Lenny and Helen put the baby in the freezer. Before shutting the door Helen placed a kiss on the baby’s forehead. Bobby looked so small and innocent; his skin so horribly discolored and that horrid white mould still under his fingernails and between his toes.

They waited, as with the fridge, opening the door at fifteen-minute intervals. It seemed to be working, slowly but surely their baby was getting its freshness back.

They took it in turns during the night keeping an eye on the baby while the other slept. As Helen sat in the chair she closed her eyes briefly, shut to rest them, but she thought as long as she kept on thinking she couldn’t fall asleep. And she had at least learnt her lesson from today and would never be so irresponsible again. And then she was asleep...
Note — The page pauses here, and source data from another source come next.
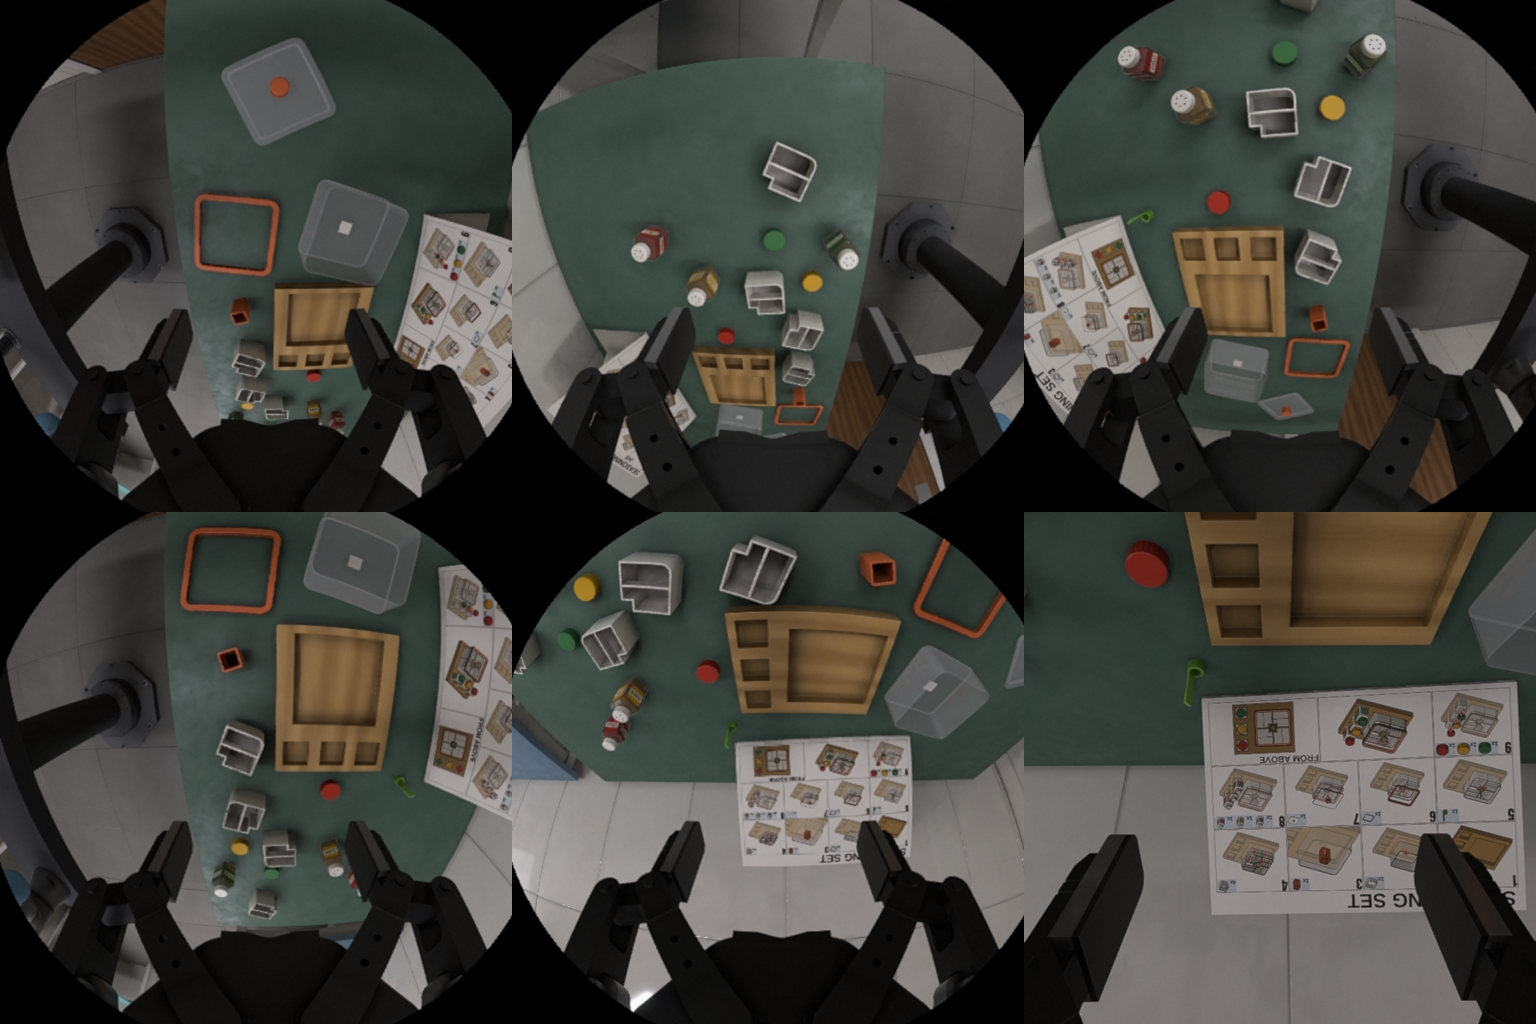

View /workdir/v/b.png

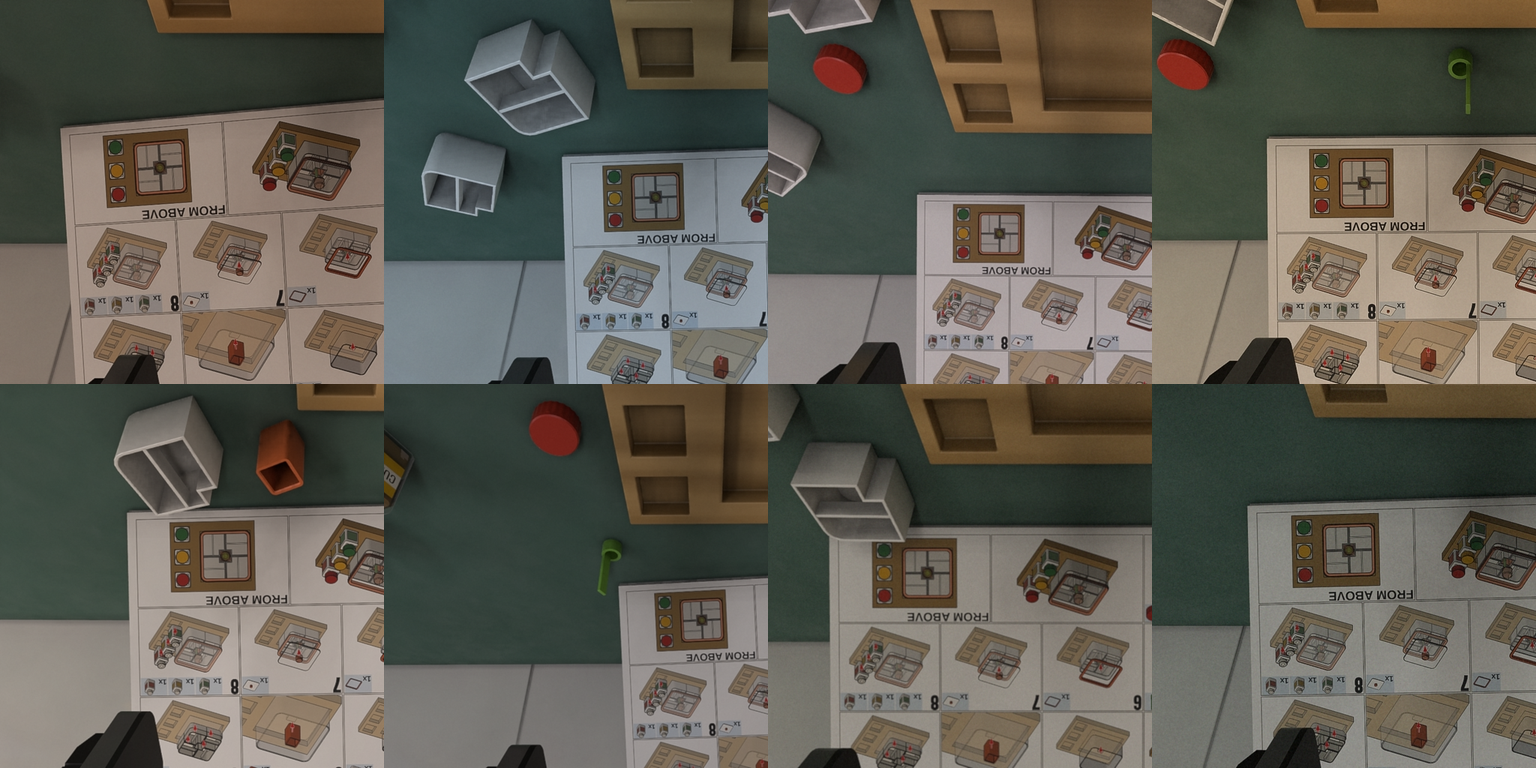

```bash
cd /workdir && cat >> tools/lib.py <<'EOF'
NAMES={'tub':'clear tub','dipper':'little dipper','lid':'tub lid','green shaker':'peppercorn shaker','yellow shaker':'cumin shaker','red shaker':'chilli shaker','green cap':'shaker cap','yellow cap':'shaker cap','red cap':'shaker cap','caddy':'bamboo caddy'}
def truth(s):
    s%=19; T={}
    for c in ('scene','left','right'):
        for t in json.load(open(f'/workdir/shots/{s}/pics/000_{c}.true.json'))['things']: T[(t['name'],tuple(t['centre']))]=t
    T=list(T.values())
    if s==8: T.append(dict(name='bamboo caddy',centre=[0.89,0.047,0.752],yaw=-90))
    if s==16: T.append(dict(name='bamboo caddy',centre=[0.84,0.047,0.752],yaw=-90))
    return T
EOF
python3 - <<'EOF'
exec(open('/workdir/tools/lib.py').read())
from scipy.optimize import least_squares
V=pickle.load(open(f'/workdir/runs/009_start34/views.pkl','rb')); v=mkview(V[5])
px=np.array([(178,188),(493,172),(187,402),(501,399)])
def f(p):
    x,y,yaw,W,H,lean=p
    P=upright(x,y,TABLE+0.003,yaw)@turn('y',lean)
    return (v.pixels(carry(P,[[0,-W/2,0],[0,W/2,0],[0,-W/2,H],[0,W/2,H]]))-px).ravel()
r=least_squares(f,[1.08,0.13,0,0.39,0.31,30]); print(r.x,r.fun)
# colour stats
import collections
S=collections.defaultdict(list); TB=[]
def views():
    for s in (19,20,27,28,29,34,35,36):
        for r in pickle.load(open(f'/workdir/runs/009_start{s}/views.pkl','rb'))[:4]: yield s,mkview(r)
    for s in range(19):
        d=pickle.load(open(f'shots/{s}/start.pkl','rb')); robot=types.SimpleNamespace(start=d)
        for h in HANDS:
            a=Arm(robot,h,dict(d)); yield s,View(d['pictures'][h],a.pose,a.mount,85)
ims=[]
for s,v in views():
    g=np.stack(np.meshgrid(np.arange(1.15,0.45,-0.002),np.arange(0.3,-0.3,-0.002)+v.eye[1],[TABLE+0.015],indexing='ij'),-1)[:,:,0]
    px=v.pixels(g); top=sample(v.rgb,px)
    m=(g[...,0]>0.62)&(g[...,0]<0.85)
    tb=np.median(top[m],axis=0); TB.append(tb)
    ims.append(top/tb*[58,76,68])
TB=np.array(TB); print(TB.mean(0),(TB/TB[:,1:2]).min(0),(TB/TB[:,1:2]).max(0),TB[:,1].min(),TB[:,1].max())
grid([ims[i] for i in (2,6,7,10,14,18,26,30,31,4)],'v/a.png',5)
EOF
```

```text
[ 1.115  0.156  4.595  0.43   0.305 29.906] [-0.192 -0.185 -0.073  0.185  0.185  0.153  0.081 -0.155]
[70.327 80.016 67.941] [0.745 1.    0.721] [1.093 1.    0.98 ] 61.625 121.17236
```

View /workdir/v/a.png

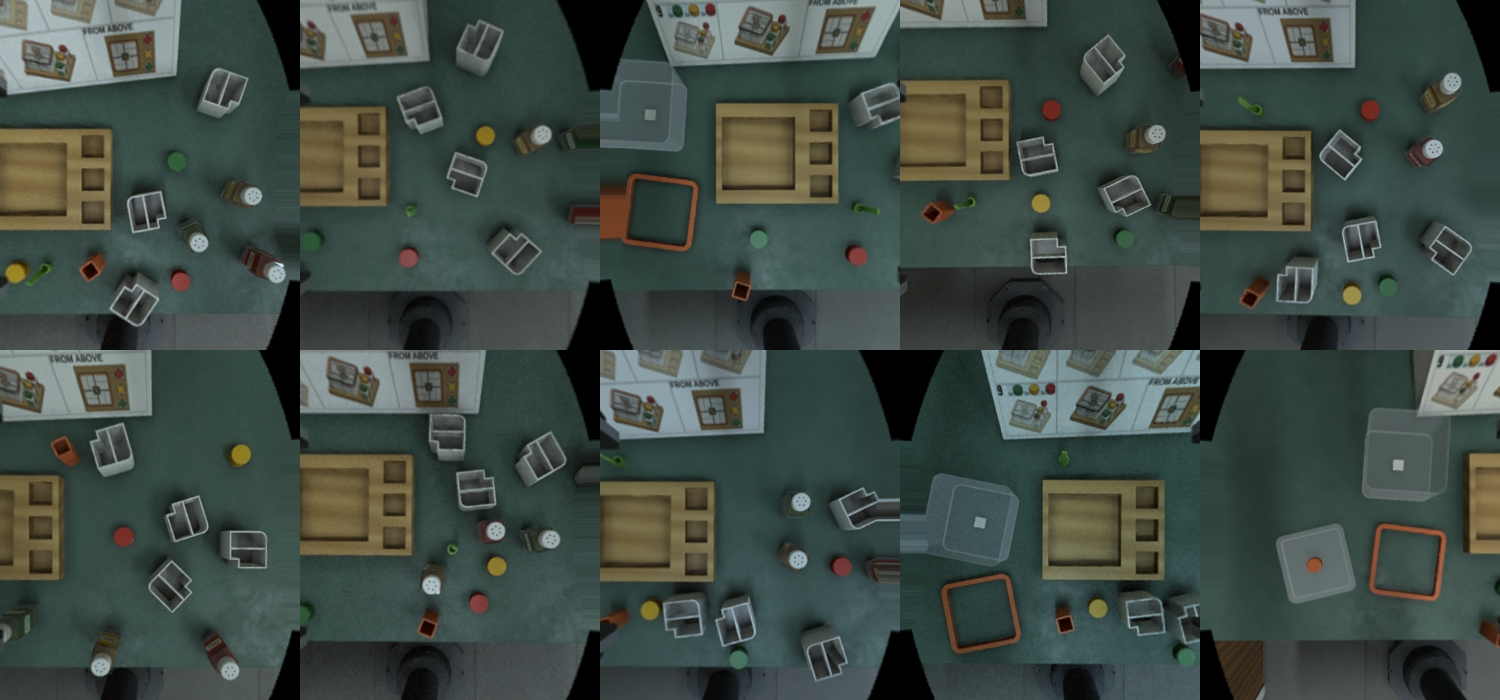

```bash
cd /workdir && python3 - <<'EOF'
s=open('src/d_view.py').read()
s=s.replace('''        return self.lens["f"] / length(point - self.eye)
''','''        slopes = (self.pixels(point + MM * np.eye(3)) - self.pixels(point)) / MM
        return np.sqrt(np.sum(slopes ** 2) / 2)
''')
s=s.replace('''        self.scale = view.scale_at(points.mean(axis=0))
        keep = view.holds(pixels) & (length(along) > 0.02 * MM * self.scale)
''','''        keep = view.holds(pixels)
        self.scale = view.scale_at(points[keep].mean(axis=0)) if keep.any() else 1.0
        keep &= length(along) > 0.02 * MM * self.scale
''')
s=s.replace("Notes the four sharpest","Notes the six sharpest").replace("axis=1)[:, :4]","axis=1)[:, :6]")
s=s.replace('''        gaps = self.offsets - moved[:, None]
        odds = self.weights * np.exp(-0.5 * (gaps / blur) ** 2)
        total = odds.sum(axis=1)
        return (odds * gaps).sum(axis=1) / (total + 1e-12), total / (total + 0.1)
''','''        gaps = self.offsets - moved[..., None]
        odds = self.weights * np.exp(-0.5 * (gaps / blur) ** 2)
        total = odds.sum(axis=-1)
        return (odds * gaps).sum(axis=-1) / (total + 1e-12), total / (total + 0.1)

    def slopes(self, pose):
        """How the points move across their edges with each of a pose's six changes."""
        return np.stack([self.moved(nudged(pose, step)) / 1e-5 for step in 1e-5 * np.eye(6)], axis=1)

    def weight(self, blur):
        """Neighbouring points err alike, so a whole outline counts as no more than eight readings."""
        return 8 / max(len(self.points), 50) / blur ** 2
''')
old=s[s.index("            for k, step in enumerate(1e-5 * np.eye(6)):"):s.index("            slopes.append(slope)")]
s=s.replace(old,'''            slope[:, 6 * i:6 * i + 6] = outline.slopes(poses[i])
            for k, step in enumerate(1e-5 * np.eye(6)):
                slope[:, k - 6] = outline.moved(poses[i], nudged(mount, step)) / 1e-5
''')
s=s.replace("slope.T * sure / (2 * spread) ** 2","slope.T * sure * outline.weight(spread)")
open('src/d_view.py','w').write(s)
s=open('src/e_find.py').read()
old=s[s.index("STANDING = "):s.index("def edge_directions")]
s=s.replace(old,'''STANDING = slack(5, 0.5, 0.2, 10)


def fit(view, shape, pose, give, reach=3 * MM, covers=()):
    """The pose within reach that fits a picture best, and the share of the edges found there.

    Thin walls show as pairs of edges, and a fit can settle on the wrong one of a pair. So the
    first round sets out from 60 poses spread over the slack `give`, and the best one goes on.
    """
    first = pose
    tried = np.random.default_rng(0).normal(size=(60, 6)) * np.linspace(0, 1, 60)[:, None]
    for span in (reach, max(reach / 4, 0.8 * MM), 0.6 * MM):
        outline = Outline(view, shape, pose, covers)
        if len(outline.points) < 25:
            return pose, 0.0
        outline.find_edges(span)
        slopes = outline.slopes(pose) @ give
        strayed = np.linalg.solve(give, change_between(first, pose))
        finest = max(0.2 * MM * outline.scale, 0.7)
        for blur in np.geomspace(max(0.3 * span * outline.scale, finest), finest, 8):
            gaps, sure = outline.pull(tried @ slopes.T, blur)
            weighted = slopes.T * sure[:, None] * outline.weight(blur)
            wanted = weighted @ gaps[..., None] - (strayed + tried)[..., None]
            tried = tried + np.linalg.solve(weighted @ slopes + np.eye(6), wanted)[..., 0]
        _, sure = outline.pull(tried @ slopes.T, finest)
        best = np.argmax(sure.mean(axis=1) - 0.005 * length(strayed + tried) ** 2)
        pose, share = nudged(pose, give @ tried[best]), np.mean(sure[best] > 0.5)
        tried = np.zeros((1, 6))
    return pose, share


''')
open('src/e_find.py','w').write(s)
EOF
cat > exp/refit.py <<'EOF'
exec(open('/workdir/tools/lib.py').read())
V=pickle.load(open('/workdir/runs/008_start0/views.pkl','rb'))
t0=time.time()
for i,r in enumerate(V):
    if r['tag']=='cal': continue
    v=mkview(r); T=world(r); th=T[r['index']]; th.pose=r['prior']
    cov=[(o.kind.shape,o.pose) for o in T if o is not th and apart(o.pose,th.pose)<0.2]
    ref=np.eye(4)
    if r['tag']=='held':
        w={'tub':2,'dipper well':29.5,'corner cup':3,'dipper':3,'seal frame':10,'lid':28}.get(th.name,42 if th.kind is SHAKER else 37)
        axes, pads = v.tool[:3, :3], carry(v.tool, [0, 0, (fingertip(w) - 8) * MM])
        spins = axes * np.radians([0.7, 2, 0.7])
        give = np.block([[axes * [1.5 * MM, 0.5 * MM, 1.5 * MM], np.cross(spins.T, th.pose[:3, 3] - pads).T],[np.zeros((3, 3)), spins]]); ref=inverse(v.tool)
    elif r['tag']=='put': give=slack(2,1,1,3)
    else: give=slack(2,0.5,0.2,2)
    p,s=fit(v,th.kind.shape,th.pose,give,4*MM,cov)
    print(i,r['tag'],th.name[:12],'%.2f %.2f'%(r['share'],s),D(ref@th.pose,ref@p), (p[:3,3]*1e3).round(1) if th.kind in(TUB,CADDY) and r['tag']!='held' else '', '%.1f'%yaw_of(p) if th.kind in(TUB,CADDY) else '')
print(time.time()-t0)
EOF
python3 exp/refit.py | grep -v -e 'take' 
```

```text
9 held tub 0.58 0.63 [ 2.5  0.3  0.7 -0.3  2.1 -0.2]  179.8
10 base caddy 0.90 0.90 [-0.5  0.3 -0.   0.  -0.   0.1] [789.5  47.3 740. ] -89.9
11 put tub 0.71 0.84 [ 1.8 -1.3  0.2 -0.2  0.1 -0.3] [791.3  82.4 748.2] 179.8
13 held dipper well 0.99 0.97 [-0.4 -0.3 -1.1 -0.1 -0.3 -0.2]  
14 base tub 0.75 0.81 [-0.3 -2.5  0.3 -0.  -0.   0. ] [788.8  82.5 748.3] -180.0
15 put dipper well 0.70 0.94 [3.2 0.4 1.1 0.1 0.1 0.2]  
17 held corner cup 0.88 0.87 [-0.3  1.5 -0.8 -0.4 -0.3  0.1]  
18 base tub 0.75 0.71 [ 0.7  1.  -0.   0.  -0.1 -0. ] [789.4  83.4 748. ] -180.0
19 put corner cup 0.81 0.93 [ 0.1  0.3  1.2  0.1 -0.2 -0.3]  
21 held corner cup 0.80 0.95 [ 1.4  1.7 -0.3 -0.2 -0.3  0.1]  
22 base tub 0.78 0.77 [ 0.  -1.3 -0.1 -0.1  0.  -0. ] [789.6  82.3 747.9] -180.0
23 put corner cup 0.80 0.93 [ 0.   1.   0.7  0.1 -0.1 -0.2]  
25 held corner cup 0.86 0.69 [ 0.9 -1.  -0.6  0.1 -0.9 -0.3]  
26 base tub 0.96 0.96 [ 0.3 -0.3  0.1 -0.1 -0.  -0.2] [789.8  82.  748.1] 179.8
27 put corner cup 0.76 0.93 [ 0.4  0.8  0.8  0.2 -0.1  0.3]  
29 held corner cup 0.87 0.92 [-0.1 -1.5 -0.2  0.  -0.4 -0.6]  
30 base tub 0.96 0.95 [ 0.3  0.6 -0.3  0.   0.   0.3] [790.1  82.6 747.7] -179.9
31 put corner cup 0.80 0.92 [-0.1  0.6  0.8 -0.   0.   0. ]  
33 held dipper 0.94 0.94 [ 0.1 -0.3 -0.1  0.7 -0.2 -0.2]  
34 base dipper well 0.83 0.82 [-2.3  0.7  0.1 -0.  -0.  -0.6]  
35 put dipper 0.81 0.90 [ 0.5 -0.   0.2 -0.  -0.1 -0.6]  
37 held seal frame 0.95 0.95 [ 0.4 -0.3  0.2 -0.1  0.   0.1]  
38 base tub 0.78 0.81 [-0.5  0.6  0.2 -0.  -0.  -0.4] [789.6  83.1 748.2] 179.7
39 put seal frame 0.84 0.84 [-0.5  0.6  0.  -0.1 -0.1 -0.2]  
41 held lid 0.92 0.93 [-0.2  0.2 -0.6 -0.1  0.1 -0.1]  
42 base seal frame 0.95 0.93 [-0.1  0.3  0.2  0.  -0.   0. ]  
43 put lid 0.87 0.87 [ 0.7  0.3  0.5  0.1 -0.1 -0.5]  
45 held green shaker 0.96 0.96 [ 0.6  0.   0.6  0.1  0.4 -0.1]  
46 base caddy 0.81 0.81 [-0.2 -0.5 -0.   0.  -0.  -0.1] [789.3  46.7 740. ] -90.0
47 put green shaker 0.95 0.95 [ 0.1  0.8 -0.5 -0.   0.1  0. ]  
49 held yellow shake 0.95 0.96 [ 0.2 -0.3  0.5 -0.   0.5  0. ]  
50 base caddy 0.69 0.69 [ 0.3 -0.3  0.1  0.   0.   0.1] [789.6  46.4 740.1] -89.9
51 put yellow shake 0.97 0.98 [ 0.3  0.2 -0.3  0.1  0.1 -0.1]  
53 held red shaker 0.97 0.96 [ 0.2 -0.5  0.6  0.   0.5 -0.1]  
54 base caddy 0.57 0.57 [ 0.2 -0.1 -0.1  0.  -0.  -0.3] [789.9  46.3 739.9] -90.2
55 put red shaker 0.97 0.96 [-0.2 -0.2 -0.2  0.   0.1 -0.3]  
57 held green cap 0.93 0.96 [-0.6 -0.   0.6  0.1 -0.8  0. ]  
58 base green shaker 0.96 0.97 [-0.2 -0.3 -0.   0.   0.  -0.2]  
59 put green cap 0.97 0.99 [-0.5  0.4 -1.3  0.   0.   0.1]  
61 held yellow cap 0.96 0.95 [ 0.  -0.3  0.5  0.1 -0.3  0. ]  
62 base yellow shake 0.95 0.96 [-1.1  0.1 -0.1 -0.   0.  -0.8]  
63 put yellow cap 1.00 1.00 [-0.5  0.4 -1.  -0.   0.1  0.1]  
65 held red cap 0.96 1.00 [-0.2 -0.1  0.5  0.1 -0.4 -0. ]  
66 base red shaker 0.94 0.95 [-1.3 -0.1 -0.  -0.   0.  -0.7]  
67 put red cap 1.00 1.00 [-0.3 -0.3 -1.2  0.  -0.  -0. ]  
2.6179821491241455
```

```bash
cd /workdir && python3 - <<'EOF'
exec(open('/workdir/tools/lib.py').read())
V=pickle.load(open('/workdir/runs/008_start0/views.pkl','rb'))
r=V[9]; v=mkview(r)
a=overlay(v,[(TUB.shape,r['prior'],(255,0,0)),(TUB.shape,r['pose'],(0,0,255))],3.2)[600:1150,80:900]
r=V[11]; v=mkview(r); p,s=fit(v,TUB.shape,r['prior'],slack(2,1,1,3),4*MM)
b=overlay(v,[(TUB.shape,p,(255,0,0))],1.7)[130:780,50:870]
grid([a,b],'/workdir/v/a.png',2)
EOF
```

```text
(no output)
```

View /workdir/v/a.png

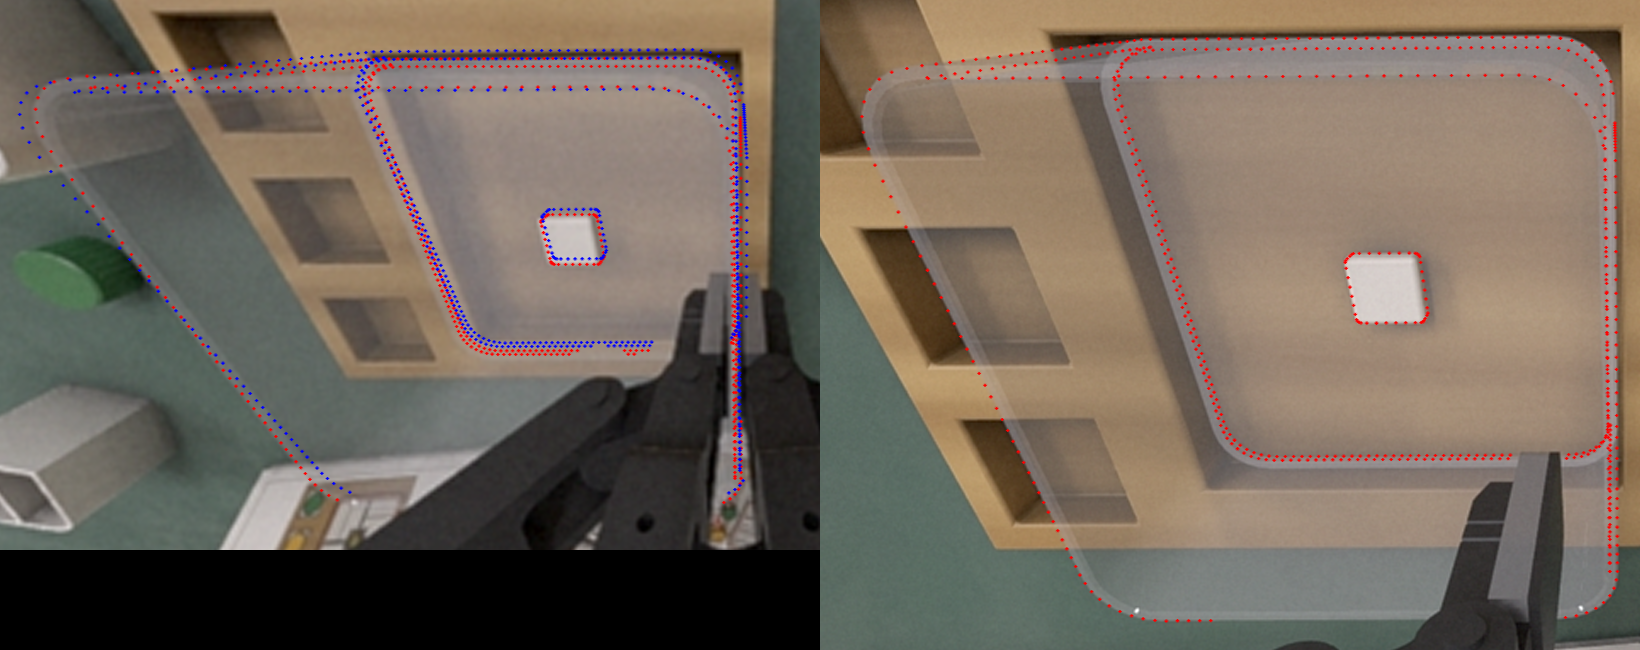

Helen and Lenny awoke together at 11.47 am with the sun shining upon their faces. They yawned together, they stood together and then they looked together for the baby. Realization hit home and together they opened the freezer door. Baby Bobby was perfectly normal, perfectly peaceful — perfectly dead.

Lenny carried the lifeless baby back to the store. As he entered the elderly lady was already shaking her head. Lenny held the body out to her.

“Please, can’t you do anything?”

She nodded, and held her hands out. Lenny passed her the baby and she stroked the baby’s head. That hairy mole, twice the size it had been, crawled across her knuckles as Lenny watched.

Then the baby was alive and it was smiling at the lady.

“Oh God, thank you!” Lenny said holding his arms out to reclaim the baby.

The elderly lady shook her head again this time smiling with disappointment, her small teeth glistening with saliva.

“No, no, you misunderstand.”

And Lenny felt the hands grasping him. Two policemen had seized him clutching him under the armpits and carrying him out into the sun. And now the hearse was again waiting. Lenny knew what was coming — the slim, pale man was already exiting the coffin as they approached.

He held the lid while the police officers threw Lenny inside. Then the lid was closed and the policemen held it down while the pale man hammered the nails into the wood.